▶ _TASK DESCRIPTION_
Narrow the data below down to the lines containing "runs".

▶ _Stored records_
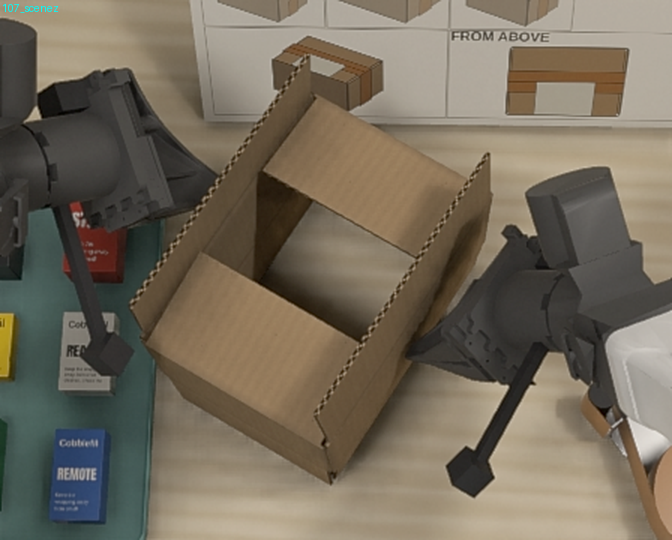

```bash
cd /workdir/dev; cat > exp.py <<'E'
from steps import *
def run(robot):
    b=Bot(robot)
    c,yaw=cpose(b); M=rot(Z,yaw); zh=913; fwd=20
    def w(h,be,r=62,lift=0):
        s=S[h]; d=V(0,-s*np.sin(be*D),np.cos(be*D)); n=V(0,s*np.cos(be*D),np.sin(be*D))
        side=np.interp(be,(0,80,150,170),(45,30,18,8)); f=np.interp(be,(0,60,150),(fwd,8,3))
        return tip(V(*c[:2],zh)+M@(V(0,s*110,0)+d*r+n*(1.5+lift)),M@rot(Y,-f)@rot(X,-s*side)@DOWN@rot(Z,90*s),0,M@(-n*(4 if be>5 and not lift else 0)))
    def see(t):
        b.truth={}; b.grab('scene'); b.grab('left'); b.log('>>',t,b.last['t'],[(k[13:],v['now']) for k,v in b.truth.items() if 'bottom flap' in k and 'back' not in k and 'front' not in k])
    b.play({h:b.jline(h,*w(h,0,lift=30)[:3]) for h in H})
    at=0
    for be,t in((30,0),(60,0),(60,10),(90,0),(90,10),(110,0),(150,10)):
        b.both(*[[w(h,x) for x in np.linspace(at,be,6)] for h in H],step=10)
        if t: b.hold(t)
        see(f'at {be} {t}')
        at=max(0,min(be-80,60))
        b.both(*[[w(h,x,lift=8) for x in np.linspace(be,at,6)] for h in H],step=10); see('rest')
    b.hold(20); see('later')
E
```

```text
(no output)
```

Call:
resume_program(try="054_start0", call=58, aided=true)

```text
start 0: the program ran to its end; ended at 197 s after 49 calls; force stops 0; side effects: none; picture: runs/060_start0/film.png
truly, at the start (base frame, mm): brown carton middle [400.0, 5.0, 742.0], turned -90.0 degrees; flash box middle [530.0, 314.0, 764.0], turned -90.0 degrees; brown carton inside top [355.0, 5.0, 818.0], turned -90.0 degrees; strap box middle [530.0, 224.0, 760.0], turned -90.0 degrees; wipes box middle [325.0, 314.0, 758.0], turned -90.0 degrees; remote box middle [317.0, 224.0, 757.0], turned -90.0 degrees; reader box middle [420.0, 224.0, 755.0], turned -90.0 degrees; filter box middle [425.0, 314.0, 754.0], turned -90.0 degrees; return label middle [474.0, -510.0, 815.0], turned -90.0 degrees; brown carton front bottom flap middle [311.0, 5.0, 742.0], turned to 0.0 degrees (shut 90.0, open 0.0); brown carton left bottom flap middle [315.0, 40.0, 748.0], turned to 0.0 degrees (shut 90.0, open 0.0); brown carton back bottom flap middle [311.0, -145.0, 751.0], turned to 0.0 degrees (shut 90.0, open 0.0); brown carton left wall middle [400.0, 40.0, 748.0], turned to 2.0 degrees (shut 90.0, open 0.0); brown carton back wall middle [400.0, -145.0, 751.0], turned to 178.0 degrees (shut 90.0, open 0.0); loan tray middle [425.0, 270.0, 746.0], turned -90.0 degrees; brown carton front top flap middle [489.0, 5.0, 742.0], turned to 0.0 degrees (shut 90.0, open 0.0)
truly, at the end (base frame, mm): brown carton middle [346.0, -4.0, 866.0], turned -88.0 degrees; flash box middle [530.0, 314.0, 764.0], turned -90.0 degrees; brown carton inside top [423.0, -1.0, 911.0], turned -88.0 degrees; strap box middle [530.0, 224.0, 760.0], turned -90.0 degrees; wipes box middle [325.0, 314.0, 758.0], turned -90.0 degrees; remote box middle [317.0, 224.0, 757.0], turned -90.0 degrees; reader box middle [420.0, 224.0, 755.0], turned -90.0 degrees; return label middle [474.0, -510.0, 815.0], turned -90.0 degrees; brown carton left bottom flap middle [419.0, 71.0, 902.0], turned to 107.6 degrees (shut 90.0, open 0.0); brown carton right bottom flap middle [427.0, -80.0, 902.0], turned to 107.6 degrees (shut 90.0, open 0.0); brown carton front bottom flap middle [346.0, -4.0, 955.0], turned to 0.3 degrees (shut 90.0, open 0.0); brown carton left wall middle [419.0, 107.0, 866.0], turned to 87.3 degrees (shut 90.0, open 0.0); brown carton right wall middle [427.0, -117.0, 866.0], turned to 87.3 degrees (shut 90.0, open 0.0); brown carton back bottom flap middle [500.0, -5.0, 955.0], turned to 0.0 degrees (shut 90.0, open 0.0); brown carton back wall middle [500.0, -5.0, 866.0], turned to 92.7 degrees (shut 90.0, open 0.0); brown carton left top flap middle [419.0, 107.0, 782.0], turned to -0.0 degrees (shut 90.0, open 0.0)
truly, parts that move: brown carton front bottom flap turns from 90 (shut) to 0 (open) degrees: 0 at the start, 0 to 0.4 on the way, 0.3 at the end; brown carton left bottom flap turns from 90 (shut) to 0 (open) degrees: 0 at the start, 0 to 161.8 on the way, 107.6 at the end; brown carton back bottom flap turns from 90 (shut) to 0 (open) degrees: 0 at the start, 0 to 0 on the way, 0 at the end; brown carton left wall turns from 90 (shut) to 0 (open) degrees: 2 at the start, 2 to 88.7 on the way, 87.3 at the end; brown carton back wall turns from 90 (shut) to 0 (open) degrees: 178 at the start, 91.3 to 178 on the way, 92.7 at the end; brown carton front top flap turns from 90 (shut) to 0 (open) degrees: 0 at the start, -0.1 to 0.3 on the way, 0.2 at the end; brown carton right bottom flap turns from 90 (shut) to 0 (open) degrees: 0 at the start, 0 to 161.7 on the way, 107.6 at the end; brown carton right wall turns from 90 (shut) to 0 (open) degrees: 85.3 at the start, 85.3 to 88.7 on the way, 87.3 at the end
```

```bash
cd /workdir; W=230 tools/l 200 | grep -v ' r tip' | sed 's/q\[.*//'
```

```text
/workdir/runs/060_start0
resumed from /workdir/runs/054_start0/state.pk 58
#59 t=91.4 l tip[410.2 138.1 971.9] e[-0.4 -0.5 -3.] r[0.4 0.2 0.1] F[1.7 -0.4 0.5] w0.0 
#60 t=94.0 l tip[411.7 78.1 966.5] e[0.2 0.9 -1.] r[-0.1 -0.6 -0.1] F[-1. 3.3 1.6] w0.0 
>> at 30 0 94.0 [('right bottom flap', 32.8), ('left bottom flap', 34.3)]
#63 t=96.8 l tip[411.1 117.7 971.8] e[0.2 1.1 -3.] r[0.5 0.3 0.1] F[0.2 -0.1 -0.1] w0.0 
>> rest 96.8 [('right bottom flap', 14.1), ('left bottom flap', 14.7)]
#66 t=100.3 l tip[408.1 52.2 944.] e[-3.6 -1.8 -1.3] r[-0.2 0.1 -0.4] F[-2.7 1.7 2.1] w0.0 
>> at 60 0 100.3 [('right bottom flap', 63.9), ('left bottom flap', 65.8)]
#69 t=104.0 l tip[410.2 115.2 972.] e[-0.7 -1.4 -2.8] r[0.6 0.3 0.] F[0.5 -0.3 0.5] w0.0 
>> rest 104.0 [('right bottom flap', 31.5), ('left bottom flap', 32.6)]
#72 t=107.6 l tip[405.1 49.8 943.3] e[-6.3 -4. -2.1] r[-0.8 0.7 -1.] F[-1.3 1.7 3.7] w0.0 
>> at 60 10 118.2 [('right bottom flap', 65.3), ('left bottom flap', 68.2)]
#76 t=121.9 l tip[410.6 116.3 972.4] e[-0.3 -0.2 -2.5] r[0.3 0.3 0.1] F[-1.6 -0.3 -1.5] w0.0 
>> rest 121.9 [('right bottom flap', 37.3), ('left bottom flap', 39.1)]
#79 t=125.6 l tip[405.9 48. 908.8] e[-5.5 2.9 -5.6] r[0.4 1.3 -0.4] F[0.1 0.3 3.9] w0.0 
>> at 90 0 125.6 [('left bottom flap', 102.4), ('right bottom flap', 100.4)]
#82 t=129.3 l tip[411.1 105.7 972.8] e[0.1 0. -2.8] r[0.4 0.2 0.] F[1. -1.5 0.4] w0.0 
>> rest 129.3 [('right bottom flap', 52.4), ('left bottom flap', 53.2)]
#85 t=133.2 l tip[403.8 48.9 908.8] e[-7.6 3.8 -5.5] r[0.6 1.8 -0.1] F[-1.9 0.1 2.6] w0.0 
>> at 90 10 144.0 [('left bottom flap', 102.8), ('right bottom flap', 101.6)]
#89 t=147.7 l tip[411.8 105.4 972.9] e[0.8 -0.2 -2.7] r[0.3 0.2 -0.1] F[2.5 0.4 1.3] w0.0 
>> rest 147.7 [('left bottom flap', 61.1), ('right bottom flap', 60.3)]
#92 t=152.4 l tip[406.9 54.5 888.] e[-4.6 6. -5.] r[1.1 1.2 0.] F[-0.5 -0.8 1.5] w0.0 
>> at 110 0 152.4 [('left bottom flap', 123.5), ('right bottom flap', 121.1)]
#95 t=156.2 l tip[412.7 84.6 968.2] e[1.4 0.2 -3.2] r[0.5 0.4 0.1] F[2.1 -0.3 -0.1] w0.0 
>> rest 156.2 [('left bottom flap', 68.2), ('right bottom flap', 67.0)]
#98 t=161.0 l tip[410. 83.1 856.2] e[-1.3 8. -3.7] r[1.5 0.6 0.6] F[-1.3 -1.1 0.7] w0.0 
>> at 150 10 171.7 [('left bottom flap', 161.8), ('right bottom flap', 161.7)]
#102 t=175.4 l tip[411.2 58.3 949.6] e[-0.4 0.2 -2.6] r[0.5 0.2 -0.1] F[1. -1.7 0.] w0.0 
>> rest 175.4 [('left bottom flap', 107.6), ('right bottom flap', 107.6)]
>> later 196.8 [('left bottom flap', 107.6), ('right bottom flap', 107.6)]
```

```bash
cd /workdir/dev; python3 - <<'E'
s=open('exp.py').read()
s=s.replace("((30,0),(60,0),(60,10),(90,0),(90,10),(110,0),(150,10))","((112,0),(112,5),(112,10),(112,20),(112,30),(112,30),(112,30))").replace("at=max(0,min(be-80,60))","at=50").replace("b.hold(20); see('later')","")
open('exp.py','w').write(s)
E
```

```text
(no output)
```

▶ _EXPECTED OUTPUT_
start 0: the program ran to its end; ended at 197 s after 49 calls; force stops 0; side effects: none; picture: runs/060_start0/film.png
/workdir/runs/060_start0
resumed from /workdir/runs/054_start0/state.pk 58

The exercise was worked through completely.